Mollusca contagiosa caused by a poxvirus is common, and often numerous and severe in immunocompromised children. It can be found in up to 6.9 % of transplanted children; often they are multiple and resistant to treatment [7]. In children with lymphoproliferative diseases atypical lesions can be present, such as giant or ulcerated mollusca [14]. Besides the usual physical or chemical treatments, a new option for treatment of recalcitrant cases in immunocompromised children is topical cidofovir [15, 16].
Mycobacterial Infections
Mycobacterium tuberculosis may produce cutaneous lesions after inoculation from an exogenous source, or dissemination from an endogenous source or hematogenous source.
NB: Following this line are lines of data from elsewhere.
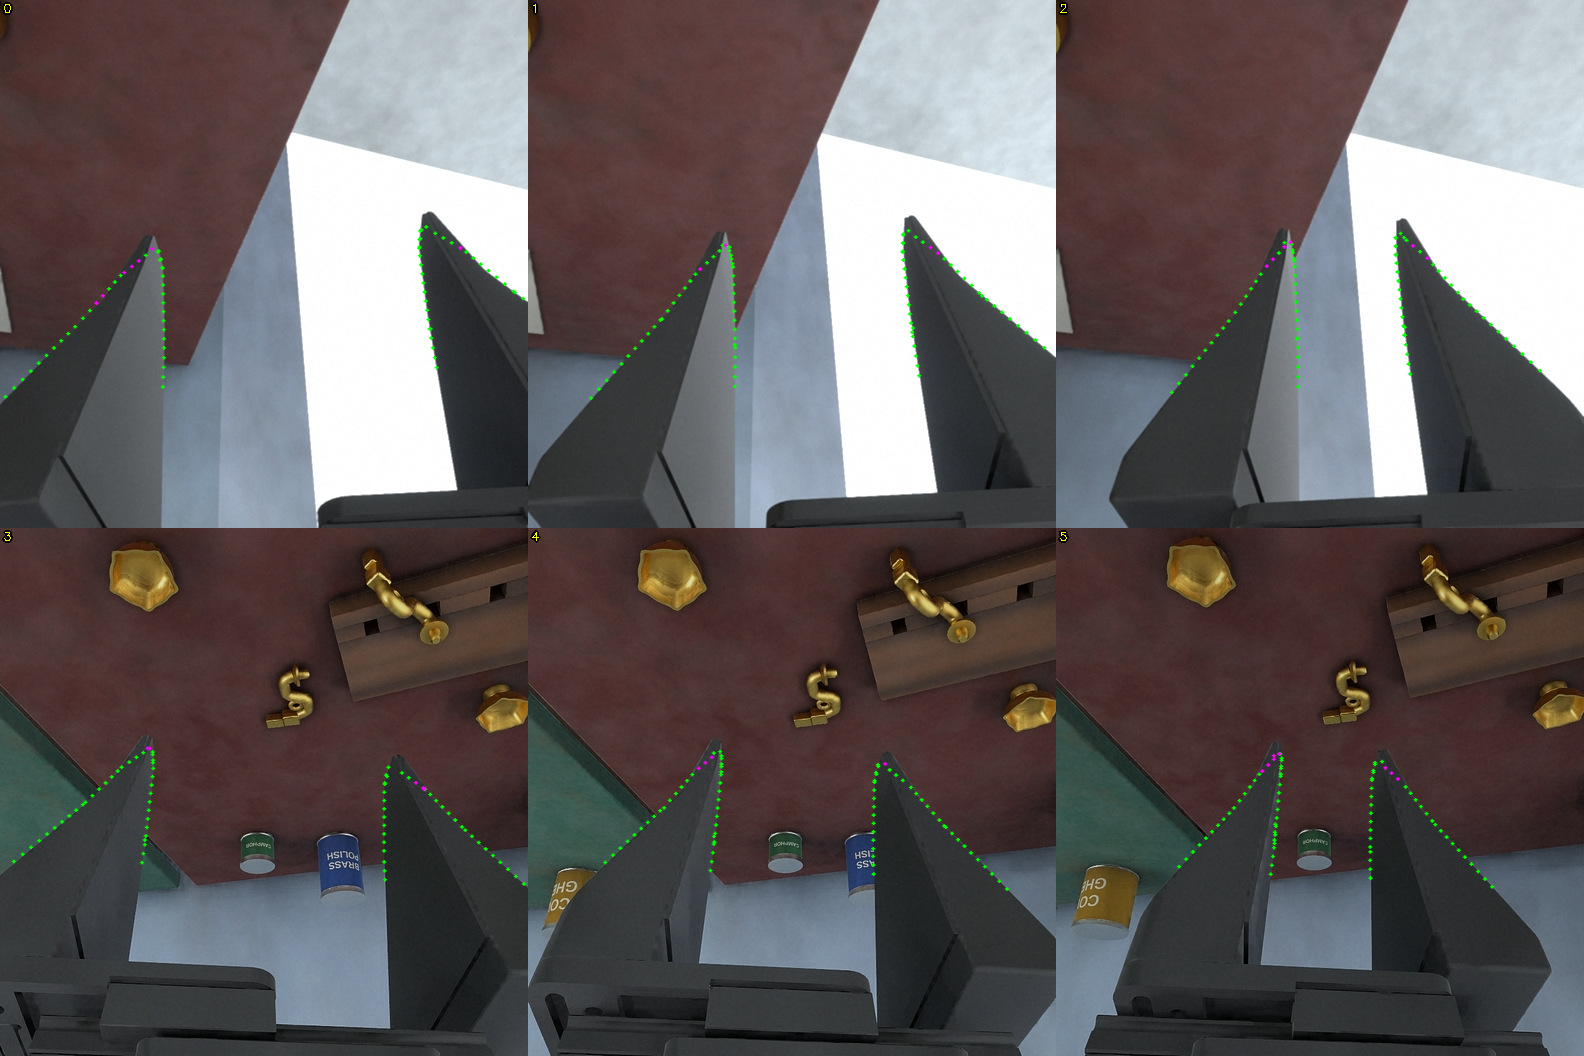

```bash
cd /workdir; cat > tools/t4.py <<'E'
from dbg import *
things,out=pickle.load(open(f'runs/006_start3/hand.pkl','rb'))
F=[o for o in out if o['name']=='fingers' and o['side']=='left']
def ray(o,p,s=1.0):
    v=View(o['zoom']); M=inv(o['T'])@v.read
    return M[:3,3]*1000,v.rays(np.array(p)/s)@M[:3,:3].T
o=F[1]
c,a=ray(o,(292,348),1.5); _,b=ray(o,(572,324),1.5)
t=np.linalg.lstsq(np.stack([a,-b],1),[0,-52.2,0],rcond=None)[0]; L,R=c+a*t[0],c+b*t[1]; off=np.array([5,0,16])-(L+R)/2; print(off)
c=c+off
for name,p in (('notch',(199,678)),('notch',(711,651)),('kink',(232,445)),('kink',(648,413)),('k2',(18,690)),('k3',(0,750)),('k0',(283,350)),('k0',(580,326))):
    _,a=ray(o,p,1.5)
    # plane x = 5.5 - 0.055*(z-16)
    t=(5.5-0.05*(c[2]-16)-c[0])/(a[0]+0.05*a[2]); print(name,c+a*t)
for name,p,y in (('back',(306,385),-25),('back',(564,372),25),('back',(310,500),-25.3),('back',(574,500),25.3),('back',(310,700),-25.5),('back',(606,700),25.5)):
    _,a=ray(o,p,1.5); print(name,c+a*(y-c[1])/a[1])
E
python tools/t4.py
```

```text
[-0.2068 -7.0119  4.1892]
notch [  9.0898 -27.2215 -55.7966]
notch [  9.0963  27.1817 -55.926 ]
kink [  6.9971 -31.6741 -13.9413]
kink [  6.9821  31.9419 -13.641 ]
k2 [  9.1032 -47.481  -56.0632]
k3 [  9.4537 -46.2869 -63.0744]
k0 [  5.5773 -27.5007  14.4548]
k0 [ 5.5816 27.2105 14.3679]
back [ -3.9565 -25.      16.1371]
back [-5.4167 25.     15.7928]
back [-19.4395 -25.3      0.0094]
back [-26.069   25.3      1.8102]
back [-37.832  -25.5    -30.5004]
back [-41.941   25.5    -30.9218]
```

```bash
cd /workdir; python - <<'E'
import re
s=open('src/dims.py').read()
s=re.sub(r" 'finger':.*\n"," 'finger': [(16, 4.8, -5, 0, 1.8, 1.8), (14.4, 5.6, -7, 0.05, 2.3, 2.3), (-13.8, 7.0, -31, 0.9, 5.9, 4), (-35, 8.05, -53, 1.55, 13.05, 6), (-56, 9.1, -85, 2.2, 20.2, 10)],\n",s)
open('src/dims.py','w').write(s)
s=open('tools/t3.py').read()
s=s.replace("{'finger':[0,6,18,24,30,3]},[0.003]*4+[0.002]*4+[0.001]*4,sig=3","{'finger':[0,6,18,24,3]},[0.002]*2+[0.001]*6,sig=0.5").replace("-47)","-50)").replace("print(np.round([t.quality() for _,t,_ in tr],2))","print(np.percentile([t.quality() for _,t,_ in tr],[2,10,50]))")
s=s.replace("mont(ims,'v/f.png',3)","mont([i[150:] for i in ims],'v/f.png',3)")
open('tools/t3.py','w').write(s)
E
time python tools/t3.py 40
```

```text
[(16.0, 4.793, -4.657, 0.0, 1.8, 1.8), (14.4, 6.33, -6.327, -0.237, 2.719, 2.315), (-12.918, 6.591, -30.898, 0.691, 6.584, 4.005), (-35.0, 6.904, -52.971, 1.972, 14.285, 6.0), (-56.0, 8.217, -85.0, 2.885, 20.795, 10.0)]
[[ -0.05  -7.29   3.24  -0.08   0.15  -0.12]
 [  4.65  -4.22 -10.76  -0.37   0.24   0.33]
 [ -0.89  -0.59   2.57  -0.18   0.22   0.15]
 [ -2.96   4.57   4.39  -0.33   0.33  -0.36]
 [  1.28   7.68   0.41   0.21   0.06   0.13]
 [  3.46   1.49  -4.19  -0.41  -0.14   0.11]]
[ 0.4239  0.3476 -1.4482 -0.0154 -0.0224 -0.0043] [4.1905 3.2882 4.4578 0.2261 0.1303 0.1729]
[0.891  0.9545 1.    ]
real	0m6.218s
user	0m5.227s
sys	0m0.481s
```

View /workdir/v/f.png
Immunocompromised children with severe malnutrition, malignancies, and HIV-AIDS are most at risk, especially Hispanic and non-Hispanic black children who have higher prevalence of positive tuberculin skin tests and tuberculosis (TB) [17, 18]. Pediatric patients with HIV infection frequently are coinfected with TB (up to 20-fold greater risk) and patients are more likely to be smear negative and nonreactive to skin testing, so a high index of suspicion should be maintained [19, 20]. Skin lesions can vary from purpuric papules to verrucous plaques or abscesses with draining sinuses (Fig. 21.4). Tissue examination for acid-fast bacilli, tissue culture, and histopathology should be done. Treatment with full regimen antituberculous therapy is needed: a 2-month intensive phase of daily isoniazid, rifampicin, pyrazinamide, and ethambutol or streptomycin followed by a 4-month continuation phase with isoniazid and rifampicin [21, 22].
Fig. 21.4
M. tuberculosis infection extending from cervical lymph nodes in a severely malnourished girl
Systemic bacillus Calmette-Guérin infection (BCGitis) is characterized by multiple and disseminated papulonodular or ulcerated cutaneous lesions associated with systemic involvement after application of BCG vaccine. It presents in patients with severe cellular-inherited immune deficiencies, such as severe combined immunodeficiency or chronic granulomatous disease, and children with HIV-AIDS. The estimated prevalence is between 0.1 and 4.3 per million vaccinated. The treatment includes full antituberculous regimen and interferon-gamma if needed, abscess drainage, and/or local isoniazid injection [17, 23].
Non-tuberculous mycobacteria (NTM) are extremely common causes of infection in immunocompromised children, and very frequently there is no history of skin trauma (contrary to mycobacterial infections in healthy hosts). There are more than 100 species of NTM, and some of the most common pathogens in immunocompromised hosts are M. fortuitum, M. chelonae, M. avium-intracellulare, M. haemophilum, and M. kansasii. Patients with specific immunodeficiencies, such as interferon-gamma receptor, can present recurrent infections by different species [24]. There is a wide array of cutaneous manifestations associated with these pathogens: papules, vesicles, nodules, ulcers, draining sinuses, and cellulitis-like lesions (Fig. 21.5). Biopsy specimens exhibit granulomatous and suppurative inflammation, and acid-fast bacilli may be observed. The gold standard for diagnosis is tissue culture to identify the causative species and antibiotic susceptibility. Treatment should include at least two antibiotics for at least 3 months [25].